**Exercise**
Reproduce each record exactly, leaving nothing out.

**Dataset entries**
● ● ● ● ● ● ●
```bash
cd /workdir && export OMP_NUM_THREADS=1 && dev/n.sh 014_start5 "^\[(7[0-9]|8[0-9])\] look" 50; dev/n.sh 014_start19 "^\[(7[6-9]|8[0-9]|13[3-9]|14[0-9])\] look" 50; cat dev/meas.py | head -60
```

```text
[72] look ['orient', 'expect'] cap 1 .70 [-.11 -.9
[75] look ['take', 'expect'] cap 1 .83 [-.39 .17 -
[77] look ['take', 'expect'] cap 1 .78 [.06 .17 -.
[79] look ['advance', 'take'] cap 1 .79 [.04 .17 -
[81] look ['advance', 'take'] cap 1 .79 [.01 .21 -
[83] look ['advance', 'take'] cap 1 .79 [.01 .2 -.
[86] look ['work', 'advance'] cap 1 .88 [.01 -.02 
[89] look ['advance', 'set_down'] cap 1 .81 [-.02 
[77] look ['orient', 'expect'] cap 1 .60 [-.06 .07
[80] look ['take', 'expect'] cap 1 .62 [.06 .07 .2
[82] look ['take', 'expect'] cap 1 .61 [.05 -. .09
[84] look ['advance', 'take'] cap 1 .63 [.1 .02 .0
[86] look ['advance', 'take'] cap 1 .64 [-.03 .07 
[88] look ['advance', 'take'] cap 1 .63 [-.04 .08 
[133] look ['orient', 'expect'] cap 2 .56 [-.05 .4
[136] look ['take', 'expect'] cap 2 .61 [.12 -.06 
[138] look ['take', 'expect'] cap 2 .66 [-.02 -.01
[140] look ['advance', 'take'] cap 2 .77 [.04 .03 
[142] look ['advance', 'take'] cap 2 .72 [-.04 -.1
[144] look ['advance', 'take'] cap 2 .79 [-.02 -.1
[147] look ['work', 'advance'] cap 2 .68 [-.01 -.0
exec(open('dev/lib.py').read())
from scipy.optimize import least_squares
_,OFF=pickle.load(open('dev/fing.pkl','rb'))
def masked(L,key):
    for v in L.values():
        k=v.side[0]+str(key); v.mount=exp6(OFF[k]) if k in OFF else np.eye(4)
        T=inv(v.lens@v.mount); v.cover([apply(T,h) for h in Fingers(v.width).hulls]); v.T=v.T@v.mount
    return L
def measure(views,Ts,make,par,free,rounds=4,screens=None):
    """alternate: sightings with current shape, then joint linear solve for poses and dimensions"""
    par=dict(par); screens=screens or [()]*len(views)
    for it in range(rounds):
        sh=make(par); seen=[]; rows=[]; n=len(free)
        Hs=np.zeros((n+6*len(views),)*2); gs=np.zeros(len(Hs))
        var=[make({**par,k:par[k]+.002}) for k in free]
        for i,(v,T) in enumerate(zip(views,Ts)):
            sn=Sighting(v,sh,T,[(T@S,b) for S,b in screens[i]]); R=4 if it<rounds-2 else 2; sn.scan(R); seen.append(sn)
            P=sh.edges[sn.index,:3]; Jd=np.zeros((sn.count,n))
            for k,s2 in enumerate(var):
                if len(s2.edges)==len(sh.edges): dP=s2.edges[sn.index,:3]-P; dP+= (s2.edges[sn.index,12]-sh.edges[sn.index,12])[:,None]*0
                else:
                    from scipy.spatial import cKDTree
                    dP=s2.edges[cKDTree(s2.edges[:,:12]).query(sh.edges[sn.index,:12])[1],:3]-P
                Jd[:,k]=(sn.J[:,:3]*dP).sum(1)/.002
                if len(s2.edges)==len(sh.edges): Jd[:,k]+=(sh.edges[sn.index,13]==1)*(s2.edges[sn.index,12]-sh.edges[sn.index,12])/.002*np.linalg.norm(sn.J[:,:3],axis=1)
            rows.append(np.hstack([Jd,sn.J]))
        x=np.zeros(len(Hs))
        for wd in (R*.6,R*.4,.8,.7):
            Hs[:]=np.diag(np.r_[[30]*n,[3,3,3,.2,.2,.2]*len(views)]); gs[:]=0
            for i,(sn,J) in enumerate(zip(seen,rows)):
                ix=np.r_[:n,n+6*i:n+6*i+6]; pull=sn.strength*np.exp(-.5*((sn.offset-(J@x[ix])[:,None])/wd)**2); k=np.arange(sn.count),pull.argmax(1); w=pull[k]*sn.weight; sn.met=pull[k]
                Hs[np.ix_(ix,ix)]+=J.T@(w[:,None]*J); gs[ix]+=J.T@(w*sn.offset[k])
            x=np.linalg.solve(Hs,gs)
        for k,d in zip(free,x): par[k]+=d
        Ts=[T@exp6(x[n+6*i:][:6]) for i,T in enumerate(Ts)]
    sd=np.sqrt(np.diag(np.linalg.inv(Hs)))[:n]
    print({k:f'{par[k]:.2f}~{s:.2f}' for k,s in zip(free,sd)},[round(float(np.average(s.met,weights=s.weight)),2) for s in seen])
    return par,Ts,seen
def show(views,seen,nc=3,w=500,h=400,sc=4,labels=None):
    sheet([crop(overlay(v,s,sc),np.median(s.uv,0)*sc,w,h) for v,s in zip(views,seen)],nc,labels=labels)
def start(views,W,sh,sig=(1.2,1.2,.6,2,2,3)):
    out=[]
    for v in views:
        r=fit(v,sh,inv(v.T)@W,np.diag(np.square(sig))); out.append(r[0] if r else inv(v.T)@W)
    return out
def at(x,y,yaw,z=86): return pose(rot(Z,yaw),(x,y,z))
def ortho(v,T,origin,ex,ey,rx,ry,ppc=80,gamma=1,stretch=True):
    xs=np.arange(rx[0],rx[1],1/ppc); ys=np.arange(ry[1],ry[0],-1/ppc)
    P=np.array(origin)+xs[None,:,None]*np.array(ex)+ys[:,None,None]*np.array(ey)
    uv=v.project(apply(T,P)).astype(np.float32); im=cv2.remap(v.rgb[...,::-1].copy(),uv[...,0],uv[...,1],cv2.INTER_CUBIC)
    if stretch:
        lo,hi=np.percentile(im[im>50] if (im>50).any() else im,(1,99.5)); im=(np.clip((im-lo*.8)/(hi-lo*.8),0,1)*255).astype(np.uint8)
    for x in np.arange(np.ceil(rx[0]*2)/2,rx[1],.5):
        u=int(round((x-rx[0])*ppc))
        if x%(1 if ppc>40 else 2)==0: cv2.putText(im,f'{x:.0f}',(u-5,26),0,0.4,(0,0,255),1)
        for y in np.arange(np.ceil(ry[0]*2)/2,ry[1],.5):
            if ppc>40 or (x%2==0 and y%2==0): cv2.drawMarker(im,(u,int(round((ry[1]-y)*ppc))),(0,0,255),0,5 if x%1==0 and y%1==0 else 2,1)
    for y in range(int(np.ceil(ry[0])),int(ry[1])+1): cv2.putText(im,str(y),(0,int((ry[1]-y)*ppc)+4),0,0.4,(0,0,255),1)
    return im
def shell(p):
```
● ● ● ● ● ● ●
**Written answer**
```bash
cd /workdir && export OMP_NUM_THREADS=1 && dev/n.sh 014_start5 "^\[(7[0-9]|8[0-9])\] look" 50; dev/n.sh 014_start19 "^\[(7[6-9]|8[0-9]|13[3-9]|14[0-9])\] look" 50; cat dev/meas.py | head -60
```

```text
[72] look ['orient', 'expect'] cap 1 .70 [-.11 -.9
[75] look ['take', 'expect'] cap 1 .83 [-.39 .17 -
[77] look ['take', 'expect'] cap 1 .78 [.06 .17 -.
[79] look ['advance', 'take'] cap 1 .79 [.04 .17 -
[81] look ['advance', 'take'] cap 1 .79 [.01 .21 -
[83] look ['advance', 'take'] cap 1 .79 [.01 .2 -.
[86] look ['work', 'advance'] cap 1 .88 [.01 -.02 
[89] look ['advance', 'set_down'] cap 1 .81 [-.02 
[77] look ['orient', 'expect'] cap 1 .60 [-.06 .07
[80] look ['take', 'expect'] cap 1 .62 [.06 .07 .2
[82] look ['take', 'expect'] cap 1 .61 [.05 -. .09
[84] look ['advance', 'take'] cap 1 .63 [.1 .02 .0
[86] look ['advance', 'take'] cap 1 .64 [-.03 .07 
[88] look ['advance', 'take'] cap 1 .63 [-.04 .08 
[133] look ['orient', 'expect'] cap 2 .56 [-.05 .4
[136] look ['take', 'expect'] cap 2 .61 [.12 -.06 
[138] look ['take', 'expect'] cap 2 .66 [-.02 -.01
[140] look ['advance', 'take'] cap 2 .77 [.04 .03 
[142] look ['advance', 'take'] cap 2 .72 [-.04 -.1
[144] look ['advance', 'take'] cap 2 .79 [-.02 -.1
[147] look ['work', 'advance'] cap 2 .68 [-.01 -.0
exec(open('dev/lib.py').read())
from scipy.optimize import least_squares
_,OFF=pickle.load(open('dev/fing.pkl','rb'))
def masked(L,key):
    for v in L.values():
        k=v.side[0]+str(key); v.mount=exp6(OFF[k]) if k in OFF else np.eye(4)
        T=inv(v.lens@v.mount); v.cover([apply(T,h) for h in Fingers(v.width).hulls]); v.T=v.T@v.mount
    return L
def measure(views,Ts,make,par,free,rounds=4,screens=None):
    """alternate: sightings with current shape, then joint linear solve for poses and dimensions"""
    par=dict(par); screens=screens or [()]*len(views)
    for it in range(rounds):
        sh=make(par); seen=[]; rows=[]; n=len(free)
        Hs=np.zeros((n+6*len(views),)*2); gs=np.zeros(len(Hs))
        var=[make({**par,k:par[k]+.002}) for k in free]
        for i,(v,T) in enumerate(zip(views,Ts)):
            sn=Sighting(v,sh,T,[(T@S,b) for S,b in screens[i]]); R=4 if it<rounds-2 else 2; sn.scan(R); seen.append(sn)
            P=sh.edges[sn.index,:3]; Jd=np.zeros((sn.count,n))
            for k,s2 in enumerate(var):
                if len(s2.edges)==len(sh.edges): dP=s2.edges[sn.index,:3]-P; dP+= (s2.edges[sn.index,12]-sh.edges[sn.index,12])[:,None]*0
                else:
                    from scipy.spatial import cKDTree
                    dP=s2.edges[cKDTree(s2.edges[:,:12]).query(sh.edges[sn.index,:12])[1],:3]-P
                Jd[:,k]=(sn.J[:,:3]*dP).sum(1)/.002
                if len(s2.edges)==len(sh.edges): Jd[:,k]+=(sh.edges[sn.index,13]==1)*(s2.edges[sn.index,12]-sh.edges[sn.index,12])/.002*np.linalg.norm(sn.J[:,:3],axis=1)
            rows.append(np.hstack([Jd,sn.J]))
        x=np.zeros(len(Hs))
        for wd in (R*.6,R*.4,.8,.7):
            Hs[:]=np.diag(np.r_[[30]*n,[3,3,3,.2,.2,.2]*len(views)]); gs[:]=0
            for i,(sn,J) in enumerate(zip(seen,rows)):
                ix=np.r_[:n,n+6*i:n+6*i+6]; pull=sn.strength*np.exp(-.5*((sn.offset-(J@x[ix])[:,None])/wd)**2); k=np.arange(sn.count),pull.argmax(1); w=pull[k]*sn.weight; sn.met=pull[k]
                Hs[np.ix_(ix,ix)]+=J.T@(w[:,None]*J); gs[ix]+=J.T@(w*sn.offset[k])
            x=np.linalg.solve(Hs,gs)
        for k,d in zip(free,x): par[k]+=d
        Ts=[T@exp6(x[n+6*i:][:6]) for i,T in enumerate(Ts)]
    sd=np.sqrt(np.diag(np.linalg.inv(Hs)))[:n]
    print({k:f'{par[k]:.2f}~{s:.2f}' for k,s in zip(free,sd)},[round(float(np.average(s.met,weights=s.weight)),2) for s in seen])
    return par,Ts,seen
def show(views,seen,nc=3,w=500,h=400,sc=4,labels=None):
    sheet([crop(overlay(v,s,sc),np.median(s.uv,0)*sc,w,h) for v,s in zip(views,seen)],nc,labels=labels)
def start(views,W,sh,sig=(1.2,1.2,.6,2,2,3)):
    out=[]
    for v in views:
        r=fit(v,sh,inv(v.T)@W,np.diag(np.square(sig))); out.append(r[0] if r else inv(v.T)@W)
    return out
def at(x,y,yaw,z=86): return pose(rot(Z,yaw),(x,y,z))
def ortho(v,T,origin,ex,ey,rx,ry,ppc=80,gamma=1,stretch=True):
    xs=np.arange(rx[0],rx[1],1/ppc); ys=np.arange(ry[1],ry[0],-1/ppc)
    P=np.array(origin)+xs[None,:,None]*np.array(ex)+ys[:,None,None]*np.array(ey)
    uv=v.project(apply(T,P)).astype(np.float32); im=cv2.remap(v.rgb[...,::-1].copy(),uv[...,0],uv[...,1],cv2.INTER_CUBIC)
    if stretch:
        lo,hi=np.percentile(im[im>50] if (im>50).any() else im,(1,99.5)); im=(np.clip((im-lo*.8)/(hi-lo*.8),0,1)*255).astype(np.uint8)
    for x in np.arange(np.ceil(rx[0]*2)/2,rx[1],.5):
        u=int(round((x-rx[0])*ppc))
        if x%(1 if ppc>40 else 2)==0: cv2.putText(im,f'{x:.0f}',(u-5,26),0,0.4,(0,0,255),1)
        for y in np.arange(np.ceil(ry[0]*2)/2,ry[1],.5):
            if ppc>40 or (x%2==0 and y%2==0): cv2.drawMarker(im,(u,int(round((ry[1]-y)*ppc))),(0,0,255),0,5 if x%1==0 and y%1==0 else 2,1)
    for y in range(int(np.ceil(ry[0])),int(ry[1])+1): cv2.putText(im,str(y),(0,int((ry[1]-y)*ppc)+4),0,0.4,(0,0,255),1)
    return im
def shell(p):
```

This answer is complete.